Дверь медленно раскрылась. Эйдриан поднял голову. Господи, пусть она вернется. Наверное, ей надо как-то оправдать свое появление. Например, сказать, что она забыла задернуть шторы, или отодвинуть с середины комнаты скамеечку для ног, чтобы он не упал ночью в темноте. Да ему наплевать на все эти придуманные причины. Он будет умником и не станет ее поддразнивать. Он попросит прощения и пообещает вести себя прилично, только бы она поговорила с ним.
Он понимал, что она о нем думает. Он воспользовался ее слабостью, он — негодяй и соблазнитель. Правда, у него в жизни было всего две любовницы. Первая, куртизанка-метиска, показала ему изощренные любовные игры, которые ему не терпелось узнать. Затем длительная связь была у него с французской аристократкой, обучившей его, в свою очередь, такой любви, какую он лучше бы никогда не узнал.
— Вы собираетесь войти? — спросил он. — Если да, то я попрошу извинить меня за то, что сделал.
Черт. Он разглядел лицо, но это была не Эмма, не ее нежные, тонкие черты.
Это было лицо ее старшего брата: худое, с циничным выражением. На него смотрел подполковник Хит Боскасл, смотрел молча, а потом с улыбкой спросил:
— За что именно надо извинить тебя?
Менее закаленный человек не выдержал бы этого взгляда сфинкса.

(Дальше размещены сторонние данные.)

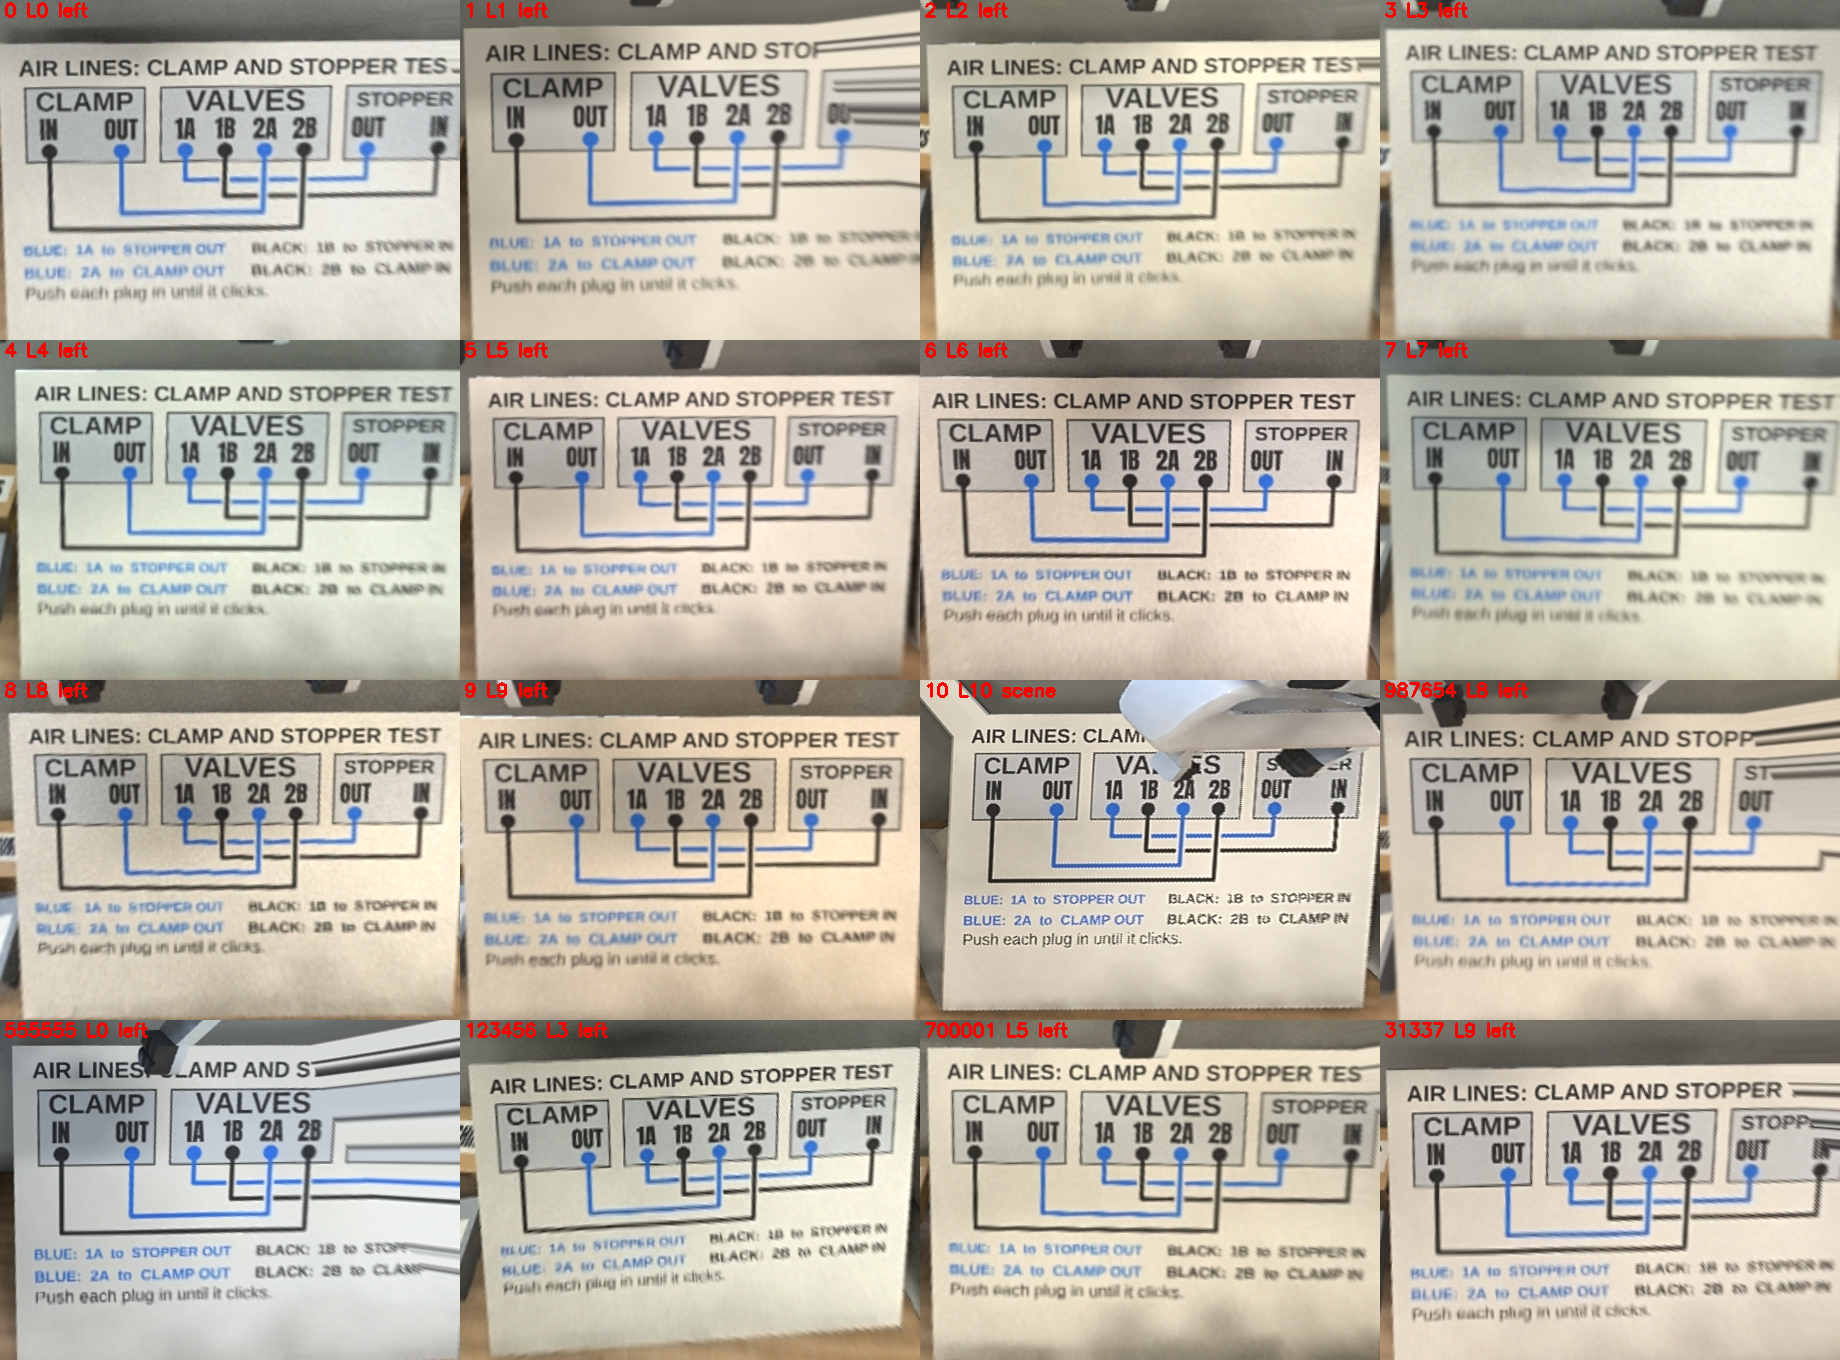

Эйдриан вспомнил о том, как французские тайные агенты с уважением говорили о тихом и загадочном англичанине, который не сломался даже под допросом с пристрастием. Интересно, как дорого обходилась храбрость самому Хиту? Этого никто никогда не узнает. Хит принадлежал к типу людей, которые отмахиваются от похвал и от признания их заслуг, считая, что просто выполняют долг. Он всегда был прекрасным офицером. Такие, как он, уносят свои секреты в могилу.
Вообще-то Эйдриан не раз пожалел о том, что не вступил в регулярную британскую армию вместе с братьями Боскасл и им подобными. За время своей наемной службы он так и не подружился ни с кем, кто был ему ровня по рождению. Но ведь он хотел уйти от своего аристократического прошлого. Он покинул Англию в шестнадцать лет, так как жизнь стала невыносимой из-за отцовских насмешек. Вскоре он познакомился с Хитом Боскаслом в прусской военной школе. Хита ждала неброская слава, а Эйдриана — громкая известность авантюриста.
Эйдриан хорошо помнил последний разговор с человеком, который сейчас признал себя его отцом. Гай Фулем, герцог Скарфилд. Он поймал Эйдриана, который подслушивал под дверью, схватил за шиворот и опозорил перед приглашенными на обед.
— Чем ты занимаешься? Подслушиваешь? Но чему я удивляюсь! Твоя мать была непорядочной женщиной, а твой настоящий отец — солдат, даже не офицер, неграмотный, нищий солдафон.